Since figures don't lie, but liars figure; I figure there's some lying going on. Off on a snipe hunt. After all, employment (by most measures) isn't any better, nor is median income (falling, by latest data). So, how's this all happening?

I did find this report from the New York Fed (hi, Tim) from December, 2012.
We conclude that the growth in the market value of originated mortgages remains something of a puzzle.

Dare I say it, "Oops!"

While at each point in time TBA contracts with different coupons trade, the current coupon is a hypothetical security that is trading at par and is meant to be representative of the yield on newly issued securities.
That sentence, in its entire meaning, requires reading the paper up to that point. You can do that. Even if you don't, note this: it's much the same mess as LIBOR was; a measure of market activity which never appears in the market. Can you say, foobar?

It doesn't copy all that well, so have a look at figure 5 on page 12. Mortgagers have never had it so good!

And now, some pages later, after discussing the arithmetic of costs, we get:
The discussion in the previous subsection appears to indicate that the higher OPUCs on regular agency- securitized loans are not likely to be driven exclusively, or even mostly, by increases in costs. As a result, the rise in OPUCs could reflect an increase in profits.

Ta Da!!

Now it gets interesting. The Great Recession was fueled, indirectly one may say, by lenders exploiting the weakest of the flock, with subprime and ARM (or both). So, what do we have now?
Thus, the evidence strongly suggests that originators make larger profits on HARP [Home Affordable Refinance Program] loans than on regular loans, by being able to exploit their pricing power.

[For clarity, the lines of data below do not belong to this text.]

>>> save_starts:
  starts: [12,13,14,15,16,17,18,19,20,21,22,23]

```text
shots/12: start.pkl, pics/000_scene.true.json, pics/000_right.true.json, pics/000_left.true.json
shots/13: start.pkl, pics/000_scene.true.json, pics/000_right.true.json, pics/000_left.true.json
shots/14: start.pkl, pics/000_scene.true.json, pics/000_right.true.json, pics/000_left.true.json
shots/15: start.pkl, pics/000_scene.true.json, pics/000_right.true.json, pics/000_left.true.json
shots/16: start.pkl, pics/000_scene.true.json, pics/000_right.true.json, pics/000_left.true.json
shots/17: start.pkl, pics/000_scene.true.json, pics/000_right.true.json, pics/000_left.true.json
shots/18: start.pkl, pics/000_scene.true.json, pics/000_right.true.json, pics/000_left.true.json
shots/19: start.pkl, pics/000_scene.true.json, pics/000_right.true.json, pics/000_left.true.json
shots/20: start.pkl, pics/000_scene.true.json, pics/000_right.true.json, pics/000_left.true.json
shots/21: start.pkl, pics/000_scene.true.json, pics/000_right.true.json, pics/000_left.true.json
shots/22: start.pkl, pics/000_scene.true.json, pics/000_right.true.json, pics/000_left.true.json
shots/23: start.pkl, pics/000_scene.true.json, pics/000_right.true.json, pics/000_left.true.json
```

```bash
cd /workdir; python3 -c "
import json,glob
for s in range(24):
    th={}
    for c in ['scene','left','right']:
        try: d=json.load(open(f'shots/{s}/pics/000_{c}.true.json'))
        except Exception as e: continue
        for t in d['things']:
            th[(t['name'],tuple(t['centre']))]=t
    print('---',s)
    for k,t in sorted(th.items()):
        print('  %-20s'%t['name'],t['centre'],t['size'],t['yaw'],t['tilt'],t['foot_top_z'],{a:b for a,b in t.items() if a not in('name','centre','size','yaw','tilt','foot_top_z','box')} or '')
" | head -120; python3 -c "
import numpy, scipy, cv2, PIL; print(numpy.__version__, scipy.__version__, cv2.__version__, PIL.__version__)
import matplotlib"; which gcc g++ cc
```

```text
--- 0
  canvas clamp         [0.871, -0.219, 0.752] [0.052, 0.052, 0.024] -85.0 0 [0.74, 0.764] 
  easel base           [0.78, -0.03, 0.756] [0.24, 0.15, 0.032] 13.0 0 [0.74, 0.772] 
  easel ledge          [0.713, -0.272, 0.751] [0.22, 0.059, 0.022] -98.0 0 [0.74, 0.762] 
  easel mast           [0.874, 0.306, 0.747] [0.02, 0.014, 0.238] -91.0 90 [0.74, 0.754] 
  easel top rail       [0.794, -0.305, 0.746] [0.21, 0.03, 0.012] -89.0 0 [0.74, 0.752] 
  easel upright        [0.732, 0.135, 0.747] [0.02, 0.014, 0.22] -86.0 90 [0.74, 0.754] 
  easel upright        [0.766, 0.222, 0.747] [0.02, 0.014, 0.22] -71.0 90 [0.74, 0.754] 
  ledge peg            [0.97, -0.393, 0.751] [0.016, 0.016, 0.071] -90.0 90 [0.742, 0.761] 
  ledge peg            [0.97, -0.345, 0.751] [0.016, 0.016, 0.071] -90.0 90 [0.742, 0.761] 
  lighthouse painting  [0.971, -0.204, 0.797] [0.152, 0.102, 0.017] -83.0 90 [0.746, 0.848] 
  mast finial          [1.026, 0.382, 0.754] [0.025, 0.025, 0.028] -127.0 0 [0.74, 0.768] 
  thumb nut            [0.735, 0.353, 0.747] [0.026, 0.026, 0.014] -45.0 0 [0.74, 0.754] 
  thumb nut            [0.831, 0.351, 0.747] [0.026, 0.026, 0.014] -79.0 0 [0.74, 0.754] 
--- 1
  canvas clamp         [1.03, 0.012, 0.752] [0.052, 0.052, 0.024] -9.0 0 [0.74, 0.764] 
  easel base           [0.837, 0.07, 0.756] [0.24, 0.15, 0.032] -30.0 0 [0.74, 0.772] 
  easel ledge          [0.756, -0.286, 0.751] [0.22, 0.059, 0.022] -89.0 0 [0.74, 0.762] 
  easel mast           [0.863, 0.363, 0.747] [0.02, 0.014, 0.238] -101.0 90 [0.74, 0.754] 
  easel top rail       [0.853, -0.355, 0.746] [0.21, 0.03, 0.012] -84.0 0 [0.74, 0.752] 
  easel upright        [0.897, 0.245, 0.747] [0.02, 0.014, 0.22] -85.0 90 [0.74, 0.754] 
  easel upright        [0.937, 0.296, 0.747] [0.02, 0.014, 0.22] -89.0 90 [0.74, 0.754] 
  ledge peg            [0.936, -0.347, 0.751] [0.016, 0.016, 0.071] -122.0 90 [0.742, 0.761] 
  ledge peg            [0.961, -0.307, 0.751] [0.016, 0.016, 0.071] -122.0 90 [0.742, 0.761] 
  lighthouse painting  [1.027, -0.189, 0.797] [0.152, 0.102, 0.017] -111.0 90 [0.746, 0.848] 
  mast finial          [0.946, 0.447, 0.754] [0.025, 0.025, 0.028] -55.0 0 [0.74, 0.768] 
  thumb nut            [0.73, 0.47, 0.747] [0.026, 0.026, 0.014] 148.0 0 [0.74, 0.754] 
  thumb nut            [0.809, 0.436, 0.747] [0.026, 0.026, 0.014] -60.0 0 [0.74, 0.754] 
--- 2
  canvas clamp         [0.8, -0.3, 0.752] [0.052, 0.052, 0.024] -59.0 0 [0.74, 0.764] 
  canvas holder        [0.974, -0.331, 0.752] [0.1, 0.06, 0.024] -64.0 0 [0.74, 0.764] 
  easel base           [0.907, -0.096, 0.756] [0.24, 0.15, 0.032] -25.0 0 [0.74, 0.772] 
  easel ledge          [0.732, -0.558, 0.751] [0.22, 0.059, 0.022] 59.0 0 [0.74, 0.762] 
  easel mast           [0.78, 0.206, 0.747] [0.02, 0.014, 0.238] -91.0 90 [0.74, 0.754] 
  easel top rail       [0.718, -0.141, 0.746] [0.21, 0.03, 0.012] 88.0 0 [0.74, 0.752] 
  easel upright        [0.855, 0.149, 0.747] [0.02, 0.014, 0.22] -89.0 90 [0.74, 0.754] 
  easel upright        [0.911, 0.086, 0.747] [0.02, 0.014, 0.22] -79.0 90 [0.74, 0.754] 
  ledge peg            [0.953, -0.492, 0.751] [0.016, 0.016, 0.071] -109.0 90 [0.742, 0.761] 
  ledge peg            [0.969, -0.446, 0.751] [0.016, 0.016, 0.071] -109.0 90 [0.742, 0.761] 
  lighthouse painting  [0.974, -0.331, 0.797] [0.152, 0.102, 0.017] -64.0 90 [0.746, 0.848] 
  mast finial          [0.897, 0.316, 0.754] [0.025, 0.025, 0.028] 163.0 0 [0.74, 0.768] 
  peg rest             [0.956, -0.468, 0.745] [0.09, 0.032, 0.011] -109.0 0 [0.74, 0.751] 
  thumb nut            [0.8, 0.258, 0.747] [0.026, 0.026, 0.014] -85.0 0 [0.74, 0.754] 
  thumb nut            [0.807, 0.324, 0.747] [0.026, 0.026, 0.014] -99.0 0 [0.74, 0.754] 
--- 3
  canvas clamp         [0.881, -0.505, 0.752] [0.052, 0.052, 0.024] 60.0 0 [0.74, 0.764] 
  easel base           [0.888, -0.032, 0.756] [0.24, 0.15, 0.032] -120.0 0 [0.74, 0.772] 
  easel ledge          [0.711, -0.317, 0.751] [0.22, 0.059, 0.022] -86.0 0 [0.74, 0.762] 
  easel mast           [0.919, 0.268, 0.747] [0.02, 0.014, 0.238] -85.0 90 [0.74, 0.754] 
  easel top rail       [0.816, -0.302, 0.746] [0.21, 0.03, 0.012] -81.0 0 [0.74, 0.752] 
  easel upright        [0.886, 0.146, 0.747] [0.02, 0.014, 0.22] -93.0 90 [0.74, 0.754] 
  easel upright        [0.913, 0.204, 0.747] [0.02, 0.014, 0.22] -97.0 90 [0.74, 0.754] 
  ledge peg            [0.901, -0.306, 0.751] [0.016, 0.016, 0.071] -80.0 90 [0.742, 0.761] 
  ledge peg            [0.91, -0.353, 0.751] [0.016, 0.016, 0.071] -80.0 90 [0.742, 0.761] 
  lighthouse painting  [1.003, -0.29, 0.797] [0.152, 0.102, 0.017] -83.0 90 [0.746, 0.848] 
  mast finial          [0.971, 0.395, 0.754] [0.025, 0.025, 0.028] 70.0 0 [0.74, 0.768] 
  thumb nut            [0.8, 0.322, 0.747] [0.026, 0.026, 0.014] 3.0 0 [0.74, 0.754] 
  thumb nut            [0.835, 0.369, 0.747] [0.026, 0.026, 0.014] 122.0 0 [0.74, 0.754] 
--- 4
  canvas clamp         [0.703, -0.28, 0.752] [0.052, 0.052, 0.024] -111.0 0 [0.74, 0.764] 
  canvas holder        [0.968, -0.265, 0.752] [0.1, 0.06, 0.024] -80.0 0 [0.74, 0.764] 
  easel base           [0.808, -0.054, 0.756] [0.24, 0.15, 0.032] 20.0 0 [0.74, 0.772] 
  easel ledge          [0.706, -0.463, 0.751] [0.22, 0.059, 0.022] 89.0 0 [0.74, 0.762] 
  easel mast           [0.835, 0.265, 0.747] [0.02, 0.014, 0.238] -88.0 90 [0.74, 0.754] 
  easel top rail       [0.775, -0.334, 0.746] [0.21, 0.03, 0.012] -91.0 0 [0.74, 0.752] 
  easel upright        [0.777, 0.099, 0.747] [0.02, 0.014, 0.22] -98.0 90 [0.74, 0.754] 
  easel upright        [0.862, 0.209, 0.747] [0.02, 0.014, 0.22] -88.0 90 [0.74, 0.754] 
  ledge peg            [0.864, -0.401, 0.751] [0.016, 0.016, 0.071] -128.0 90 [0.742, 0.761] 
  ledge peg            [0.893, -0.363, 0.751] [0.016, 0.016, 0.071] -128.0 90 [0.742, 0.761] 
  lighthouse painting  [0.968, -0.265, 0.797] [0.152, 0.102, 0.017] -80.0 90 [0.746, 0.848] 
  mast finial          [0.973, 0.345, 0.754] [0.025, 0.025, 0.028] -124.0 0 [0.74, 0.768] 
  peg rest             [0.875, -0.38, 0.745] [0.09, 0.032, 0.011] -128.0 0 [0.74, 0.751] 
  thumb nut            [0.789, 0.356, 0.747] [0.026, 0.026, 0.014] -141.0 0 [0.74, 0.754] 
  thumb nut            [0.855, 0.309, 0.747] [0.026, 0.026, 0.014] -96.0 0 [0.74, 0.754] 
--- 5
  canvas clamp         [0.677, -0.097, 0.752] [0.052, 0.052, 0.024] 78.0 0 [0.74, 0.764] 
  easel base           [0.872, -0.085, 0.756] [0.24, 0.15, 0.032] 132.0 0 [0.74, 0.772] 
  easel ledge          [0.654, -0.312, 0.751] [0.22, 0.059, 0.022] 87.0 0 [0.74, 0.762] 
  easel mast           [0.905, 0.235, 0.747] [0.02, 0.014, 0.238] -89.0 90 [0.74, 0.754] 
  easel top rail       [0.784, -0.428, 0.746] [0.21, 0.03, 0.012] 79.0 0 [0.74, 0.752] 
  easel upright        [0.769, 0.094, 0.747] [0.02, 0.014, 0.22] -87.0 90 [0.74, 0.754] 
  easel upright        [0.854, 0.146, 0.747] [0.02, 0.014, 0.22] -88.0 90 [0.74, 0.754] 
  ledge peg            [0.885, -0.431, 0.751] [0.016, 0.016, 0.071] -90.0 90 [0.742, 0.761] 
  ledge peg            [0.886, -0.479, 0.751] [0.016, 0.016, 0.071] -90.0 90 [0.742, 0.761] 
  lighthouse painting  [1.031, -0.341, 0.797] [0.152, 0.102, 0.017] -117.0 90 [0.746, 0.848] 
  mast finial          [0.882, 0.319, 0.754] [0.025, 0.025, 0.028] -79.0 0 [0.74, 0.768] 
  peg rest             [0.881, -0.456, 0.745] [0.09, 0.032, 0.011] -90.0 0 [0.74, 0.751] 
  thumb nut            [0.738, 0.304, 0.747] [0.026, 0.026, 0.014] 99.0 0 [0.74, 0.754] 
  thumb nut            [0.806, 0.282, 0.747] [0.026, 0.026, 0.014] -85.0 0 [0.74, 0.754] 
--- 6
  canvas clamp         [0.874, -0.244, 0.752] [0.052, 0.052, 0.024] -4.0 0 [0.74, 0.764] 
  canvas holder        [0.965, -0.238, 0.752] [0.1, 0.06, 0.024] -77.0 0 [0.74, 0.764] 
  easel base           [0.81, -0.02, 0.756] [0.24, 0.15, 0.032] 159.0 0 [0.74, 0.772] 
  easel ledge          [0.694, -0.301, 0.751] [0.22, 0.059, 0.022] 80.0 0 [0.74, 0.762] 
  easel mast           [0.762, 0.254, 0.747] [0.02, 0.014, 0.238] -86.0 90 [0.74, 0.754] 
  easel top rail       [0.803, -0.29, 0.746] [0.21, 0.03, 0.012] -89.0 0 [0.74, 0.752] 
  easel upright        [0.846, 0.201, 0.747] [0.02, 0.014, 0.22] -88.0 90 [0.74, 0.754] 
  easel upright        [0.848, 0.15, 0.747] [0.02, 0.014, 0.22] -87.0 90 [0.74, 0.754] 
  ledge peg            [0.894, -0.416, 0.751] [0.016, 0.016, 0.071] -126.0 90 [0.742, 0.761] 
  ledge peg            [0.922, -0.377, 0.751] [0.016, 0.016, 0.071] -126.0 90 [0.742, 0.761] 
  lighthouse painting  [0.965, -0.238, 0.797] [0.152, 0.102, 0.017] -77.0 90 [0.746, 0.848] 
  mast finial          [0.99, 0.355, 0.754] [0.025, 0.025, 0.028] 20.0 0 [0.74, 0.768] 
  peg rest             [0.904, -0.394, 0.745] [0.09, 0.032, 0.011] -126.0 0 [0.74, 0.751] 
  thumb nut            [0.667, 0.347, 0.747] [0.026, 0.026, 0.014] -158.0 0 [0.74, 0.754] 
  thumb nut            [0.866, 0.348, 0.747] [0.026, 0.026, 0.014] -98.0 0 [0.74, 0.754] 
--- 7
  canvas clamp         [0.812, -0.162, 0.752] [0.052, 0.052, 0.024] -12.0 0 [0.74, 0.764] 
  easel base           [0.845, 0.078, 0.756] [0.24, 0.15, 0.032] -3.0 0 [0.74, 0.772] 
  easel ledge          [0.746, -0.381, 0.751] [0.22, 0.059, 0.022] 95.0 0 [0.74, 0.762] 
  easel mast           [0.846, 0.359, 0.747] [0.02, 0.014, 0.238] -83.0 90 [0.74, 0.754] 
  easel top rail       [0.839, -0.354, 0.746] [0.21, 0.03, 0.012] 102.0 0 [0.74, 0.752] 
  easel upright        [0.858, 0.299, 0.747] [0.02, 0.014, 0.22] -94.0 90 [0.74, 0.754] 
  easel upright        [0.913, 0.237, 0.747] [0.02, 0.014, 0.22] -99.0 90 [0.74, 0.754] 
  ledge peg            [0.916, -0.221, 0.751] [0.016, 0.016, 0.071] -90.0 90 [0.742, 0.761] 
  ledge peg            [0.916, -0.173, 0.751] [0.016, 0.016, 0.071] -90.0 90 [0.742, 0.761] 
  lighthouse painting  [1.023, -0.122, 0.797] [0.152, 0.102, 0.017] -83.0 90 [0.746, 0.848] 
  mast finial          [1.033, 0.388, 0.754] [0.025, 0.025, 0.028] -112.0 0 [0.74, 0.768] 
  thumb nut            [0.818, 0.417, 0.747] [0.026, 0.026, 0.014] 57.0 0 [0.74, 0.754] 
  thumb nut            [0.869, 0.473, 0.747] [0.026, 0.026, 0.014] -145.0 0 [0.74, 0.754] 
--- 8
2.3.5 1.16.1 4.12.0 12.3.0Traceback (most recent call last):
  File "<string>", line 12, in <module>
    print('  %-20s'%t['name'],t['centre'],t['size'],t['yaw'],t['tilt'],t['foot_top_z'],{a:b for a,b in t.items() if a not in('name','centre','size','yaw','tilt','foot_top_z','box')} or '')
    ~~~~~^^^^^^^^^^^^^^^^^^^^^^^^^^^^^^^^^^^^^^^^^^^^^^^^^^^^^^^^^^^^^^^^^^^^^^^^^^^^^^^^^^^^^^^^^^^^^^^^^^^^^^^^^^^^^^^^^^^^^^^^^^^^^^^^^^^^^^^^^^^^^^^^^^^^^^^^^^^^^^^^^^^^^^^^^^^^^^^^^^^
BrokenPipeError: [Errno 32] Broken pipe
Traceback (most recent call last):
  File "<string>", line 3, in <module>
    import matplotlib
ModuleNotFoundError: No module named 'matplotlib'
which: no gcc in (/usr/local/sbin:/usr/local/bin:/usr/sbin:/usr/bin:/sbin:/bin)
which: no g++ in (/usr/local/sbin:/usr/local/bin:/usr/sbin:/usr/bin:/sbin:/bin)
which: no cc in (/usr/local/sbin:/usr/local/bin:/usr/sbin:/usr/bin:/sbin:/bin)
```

In other words, just as QEx has been a moolah spigot to Wall Street, HARP has been music to the ears of lenders. Not so much for those having/getting mortgages. Ain't America such a country! So, we find that lenders are eager to lend.

Now, is there data on ARMs? Not that I've found, so far.

[That was all yesterday. I didn't get around to posting, so here's more carrots for the stew, from today's news.]

Thus, a riff on central bankers:
Because governments are not taking steps to revive economies, like increasing spending or cutting taxes, the traditional concern of central bankers that economic growth will cause too much inflation has been supplanted by the fear that growth is not fast enough to prevent deflation, or falling prices.
Ya think?

What we need to return to, if the Right Wingnuts allow, is to economy that looks like Wimpy, not like Schwarzenegger. Most of the weight right there in the middle.
The lackluster results have provided cover for the European Central Bank, which has remained the most cautious of the major central banks. It is sticking to the more traditional formula of cutting interest rates -- a string Japan ineffectually pushed for more than a decade -- in the hopes that it will encourage banks to lend more money to businesses.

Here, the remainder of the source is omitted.